The "Minature FM Transmitter" was posted on another website and did not work:
1) If the gain of the preamp transistor is high and/or if the battery is new then the preamp transistor is saturated and does not work.
2) If the gain of the preamp transistor is low and/or if the battery voltage is low then the preamp transistor is cutoff and does not work.
3) The radio frequency changes when the battery voltage runs down because the voltage is not regulated.
4) The radio frequency changes when something moves near or away from the antenna because there is no RF amplifier to separate the oscillator from the antenna.
5) It sounds muffled when heard on a normal FM radio because it is missing pre-emphasis (treble frequencies boost) like all FM radio stations have and the de-emphasis in all FM radios cuts the high frequencies down to normal.

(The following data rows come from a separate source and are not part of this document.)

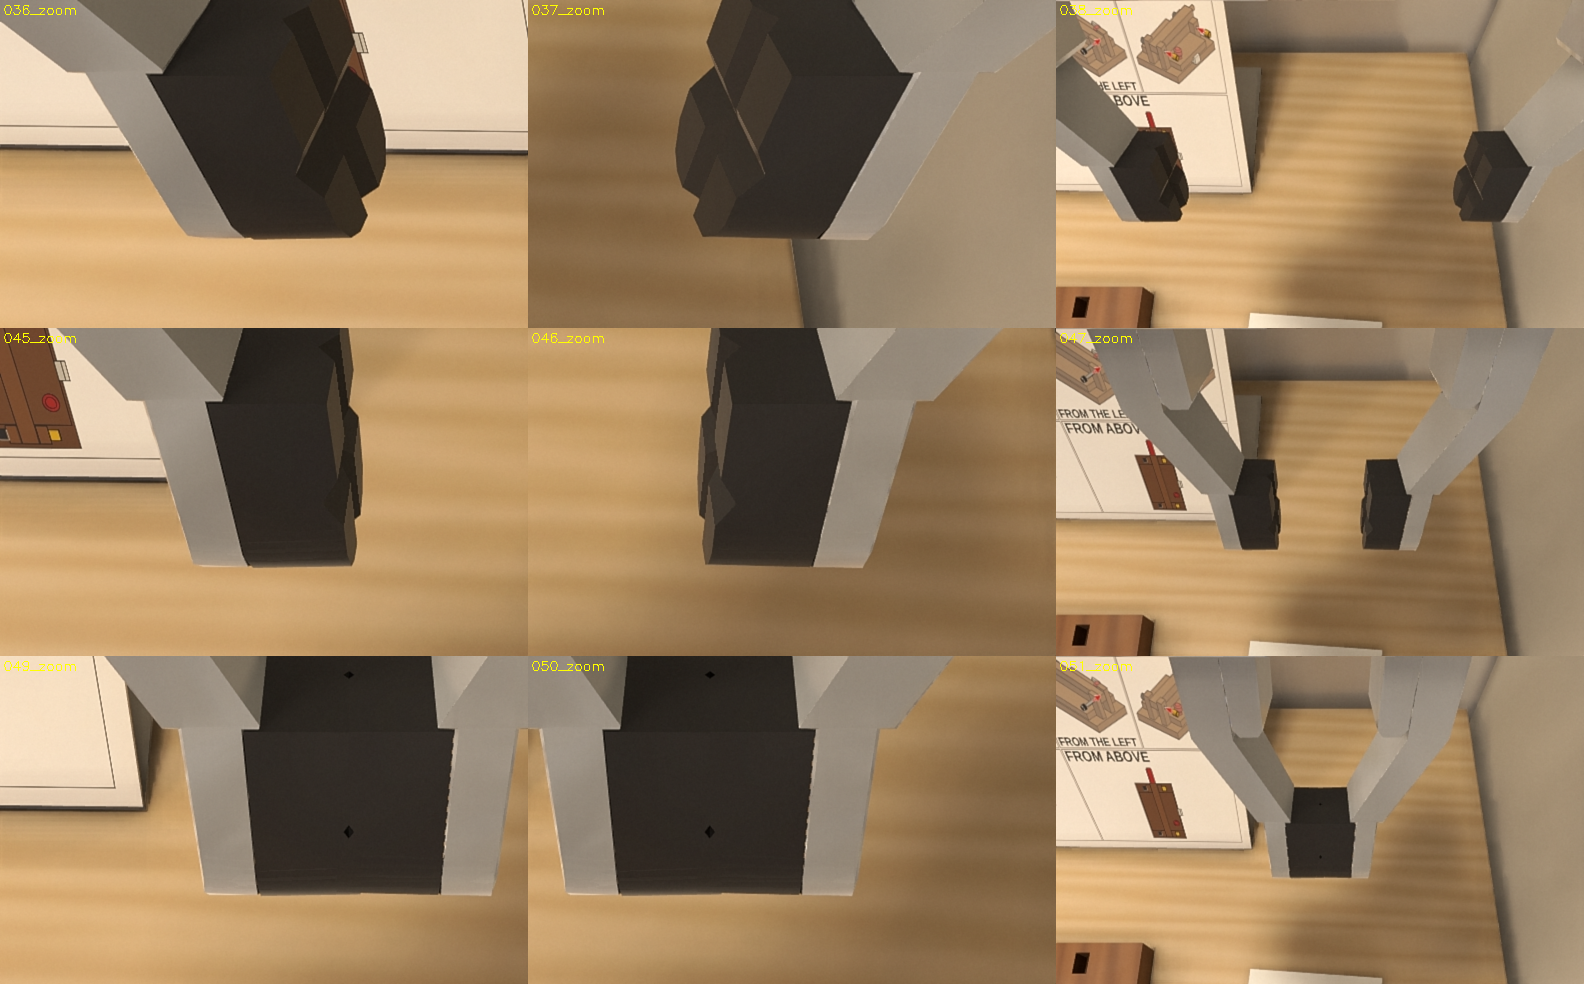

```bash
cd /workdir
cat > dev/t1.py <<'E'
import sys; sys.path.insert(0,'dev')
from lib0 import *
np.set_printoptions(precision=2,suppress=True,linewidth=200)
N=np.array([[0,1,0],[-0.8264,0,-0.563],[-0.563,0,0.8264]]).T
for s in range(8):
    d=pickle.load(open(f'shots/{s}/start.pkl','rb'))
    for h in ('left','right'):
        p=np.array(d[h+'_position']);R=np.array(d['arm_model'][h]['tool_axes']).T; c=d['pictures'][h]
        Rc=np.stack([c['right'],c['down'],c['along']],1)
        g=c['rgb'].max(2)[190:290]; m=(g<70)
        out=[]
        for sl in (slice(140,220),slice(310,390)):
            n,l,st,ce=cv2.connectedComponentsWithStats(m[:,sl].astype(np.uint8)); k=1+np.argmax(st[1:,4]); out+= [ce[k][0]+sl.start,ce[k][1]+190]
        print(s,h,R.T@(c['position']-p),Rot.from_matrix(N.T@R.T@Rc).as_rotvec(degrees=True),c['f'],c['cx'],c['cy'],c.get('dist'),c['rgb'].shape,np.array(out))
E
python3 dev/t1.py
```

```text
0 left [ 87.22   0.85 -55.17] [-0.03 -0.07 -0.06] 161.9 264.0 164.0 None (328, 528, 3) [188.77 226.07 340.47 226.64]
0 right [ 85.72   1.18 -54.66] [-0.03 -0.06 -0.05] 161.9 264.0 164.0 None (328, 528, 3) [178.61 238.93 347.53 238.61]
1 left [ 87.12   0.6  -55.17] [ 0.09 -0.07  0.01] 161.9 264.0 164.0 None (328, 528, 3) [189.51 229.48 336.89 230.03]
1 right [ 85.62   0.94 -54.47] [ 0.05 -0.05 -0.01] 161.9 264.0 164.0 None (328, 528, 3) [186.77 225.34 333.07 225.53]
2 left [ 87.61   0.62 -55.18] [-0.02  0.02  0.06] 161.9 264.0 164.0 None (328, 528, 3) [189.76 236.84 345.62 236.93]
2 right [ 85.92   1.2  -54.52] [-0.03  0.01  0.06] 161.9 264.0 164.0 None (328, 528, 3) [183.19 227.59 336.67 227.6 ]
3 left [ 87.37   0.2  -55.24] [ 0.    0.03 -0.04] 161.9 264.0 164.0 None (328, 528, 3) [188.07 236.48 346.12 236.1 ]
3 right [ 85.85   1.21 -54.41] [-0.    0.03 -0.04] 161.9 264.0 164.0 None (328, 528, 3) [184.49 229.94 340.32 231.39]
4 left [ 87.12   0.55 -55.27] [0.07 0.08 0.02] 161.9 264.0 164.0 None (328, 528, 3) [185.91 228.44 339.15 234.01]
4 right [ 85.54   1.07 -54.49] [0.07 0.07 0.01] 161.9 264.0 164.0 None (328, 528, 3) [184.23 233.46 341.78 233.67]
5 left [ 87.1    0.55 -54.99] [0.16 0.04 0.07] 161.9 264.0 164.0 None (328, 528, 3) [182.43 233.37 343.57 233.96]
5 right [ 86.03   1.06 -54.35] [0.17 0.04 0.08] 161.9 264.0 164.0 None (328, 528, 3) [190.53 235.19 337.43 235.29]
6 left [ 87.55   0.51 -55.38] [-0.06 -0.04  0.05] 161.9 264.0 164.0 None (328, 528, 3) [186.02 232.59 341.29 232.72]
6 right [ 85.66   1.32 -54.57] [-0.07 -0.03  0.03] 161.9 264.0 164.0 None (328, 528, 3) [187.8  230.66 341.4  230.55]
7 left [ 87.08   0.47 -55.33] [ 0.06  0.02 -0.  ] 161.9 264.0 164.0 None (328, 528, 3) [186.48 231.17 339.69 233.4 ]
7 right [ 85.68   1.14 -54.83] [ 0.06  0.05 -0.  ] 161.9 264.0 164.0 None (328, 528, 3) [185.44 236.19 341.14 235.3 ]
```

So I fixed it by biasing the preamp transistor properly, using a low dropout voltage regulator and adding pre-emphasis. The RF oscillator also uses the voltage regulator and I added an RF transistor. It works well and sounds very good. It probably will not work when built on a solderless breadboard because of too much stray capacitance between the strips of contacts and the many jumper wires. I built mine on a soldered compact stripboard layout.   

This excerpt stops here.